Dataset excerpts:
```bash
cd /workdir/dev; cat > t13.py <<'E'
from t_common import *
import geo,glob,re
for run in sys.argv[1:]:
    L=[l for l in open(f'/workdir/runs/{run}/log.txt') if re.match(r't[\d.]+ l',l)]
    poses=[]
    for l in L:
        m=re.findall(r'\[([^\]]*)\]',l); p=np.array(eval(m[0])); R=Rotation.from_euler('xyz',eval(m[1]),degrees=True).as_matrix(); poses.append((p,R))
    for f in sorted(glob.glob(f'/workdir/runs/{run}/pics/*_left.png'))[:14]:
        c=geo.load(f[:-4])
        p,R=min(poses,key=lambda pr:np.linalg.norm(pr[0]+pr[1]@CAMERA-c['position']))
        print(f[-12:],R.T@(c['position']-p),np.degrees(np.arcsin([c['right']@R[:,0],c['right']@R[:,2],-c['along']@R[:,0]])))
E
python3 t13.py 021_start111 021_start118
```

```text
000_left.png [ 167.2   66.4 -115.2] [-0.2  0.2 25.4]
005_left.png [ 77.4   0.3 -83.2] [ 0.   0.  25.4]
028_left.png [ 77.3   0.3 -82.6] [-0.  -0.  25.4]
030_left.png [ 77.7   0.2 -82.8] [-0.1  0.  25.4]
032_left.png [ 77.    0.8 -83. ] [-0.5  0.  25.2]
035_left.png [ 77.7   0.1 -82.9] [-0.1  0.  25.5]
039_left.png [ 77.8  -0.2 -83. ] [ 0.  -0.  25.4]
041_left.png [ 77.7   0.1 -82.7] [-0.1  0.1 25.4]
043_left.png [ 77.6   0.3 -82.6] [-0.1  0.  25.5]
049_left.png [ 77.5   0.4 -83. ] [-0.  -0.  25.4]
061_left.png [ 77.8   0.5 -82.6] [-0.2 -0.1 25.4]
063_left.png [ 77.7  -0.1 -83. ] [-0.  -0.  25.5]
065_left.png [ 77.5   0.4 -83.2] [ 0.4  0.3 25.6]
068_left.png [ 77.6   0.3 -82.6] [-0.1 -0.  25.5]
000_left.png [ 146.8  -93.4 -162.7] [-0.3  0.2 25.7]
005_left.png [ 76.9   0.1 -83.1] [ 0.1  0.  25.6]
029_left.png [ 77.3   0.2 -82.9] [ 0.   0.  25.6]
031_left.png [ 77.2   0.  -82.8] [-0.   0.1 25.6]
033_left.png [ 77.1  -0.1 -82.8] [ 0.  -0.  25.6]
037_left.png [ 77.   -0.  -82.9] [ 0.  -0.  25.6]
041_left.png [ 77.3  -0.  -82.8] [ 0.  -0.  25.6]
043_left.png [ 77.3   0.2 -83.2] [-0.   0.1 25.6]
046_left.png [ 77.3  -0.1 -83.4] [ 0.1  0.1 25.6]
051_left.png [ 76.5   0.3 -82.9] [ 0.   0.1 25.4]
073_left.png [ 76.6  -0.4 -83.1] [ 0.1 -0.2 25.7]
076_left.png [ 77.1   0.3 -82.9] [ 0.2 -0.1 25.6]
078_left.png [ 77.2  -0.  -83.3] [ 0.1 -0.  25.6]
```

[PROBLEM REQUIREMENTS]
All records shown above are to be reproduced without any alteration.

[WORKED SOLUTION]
```bash
cd /workdir/dev; cat > t13.py <<'E'
from t_common import *
import geo,glob,re
for run in sys.argv[1:]:
    L=[l for l in open(f'/workdir/runs/{run}/log.txt') if re.match(r't[\d.]+ l',l)]
    poses=[]
    for l in L:
        m=re.findall(r'\[([^\]]*)\]',l); p=np.array(eval(m[0])); R=Rotation.from_euler('xyz',eval(m[1]),degrees=True).as_matrix(); poses.append((p,R))
    for f in sorted(glob.glob(f'/workdir/runs/{run}/pics/*_left.png'))[:14]:
        c=geo.load(f[:-4])
        p,R=min(poses,key=lambda pr:np.linalg.norm(pr[0]+pr[1]@CAMERA-c['position']))
        print(f[-12:],R.T@(c['position']-p),np.degrees(np.arcsin([c['right']@R[:,0],c['right']@R[:,2],-c['along']@R[:,0]])))
E
python3 t13.py 021_start111 021_start118
```

```text
000_left.png [ 167.2   66.4 -115.2] [-0.2  0.2 25.4]
005_left.png [ 77.4   0.3 -83.2] [ 0.   0.  25.4]
028_left.png [ 77.3   0.3 -82.6] [-0.  -0.  25.4]
030_left.png [ 77.7   0.2 -82.8] [-0.1  0.  25.4]
032_left.png [ 77.    0.8 -83. ] [-0.5  0.  25.2]
035_left.png [ 77.7   0.1 -82.9] [-0.1  0.  25.5]
039_left.png [ 77.8  -0.2 -83. ] [ 0.  -0.  25.4]
041_left.png [ 77.7   0.1 -82.7] [-0.1  0.1 25.4]
043_left.png [ 77.6   0.3 -82.6] [-0.1  0.  25.5]
049_left.png [ 77.5   0.4 -83. ] [-0.  -0.  25.4]
061_left.png [ 77.8   0.5 -82.6] [-0.2 -0.1 25.4]
063_left.png [ 77.7  -0.1 -83. ] [-0.  -0.  25.5]
065_left.png [ 77.5   0.4 -83.2] [ 0.4  0.3 25.6]
068_left.png [ 77.6   0.3 -82.6] [-0.1 -0.  25.5]
000_left.png [ 146.8  -93.4 -162.7] [-0.3  0.2 25.7]
005_left.png [ 76.9   0.1 -83.1] [ 0.1  0.  25.6]
029_left.png [ 77.3   0.2 -82.9] [ 0.   0.  25.6]
031_left.png [ 77.2   0.  -82.8] [-0.   0.1 25.6]
033_left.png [ 77.1  -0.1 -82.8] [ 0.  -0.  25.6]
037_left.png [ 77.   -0.  -82.9] [ 0.  -0.  25.6]
041_left.png [ 77.3  -0.  -82.8] [ 0.  -0.  25.6]
043_left.png [ 77.3   0.2 -83.2] [-0.   0.1 25.6]
046_left.png [ 77.3  -0.1 -83.4] [ 0.1  0.1 25.6]
051_left.png [ 76.5   0.3 -82.9] [ 0.   0.1 25.4]
073_left.png [ 76.6  -0.4 -83.1] [ 0.1 -0.2 25.7]
076_left.png [ 77.1   0.3 -82.9] [ 0.2 -0.1 25.6]
078_left.png [ 77.2  -0.  -83.3] [ 0.1 -0.  25.6]
```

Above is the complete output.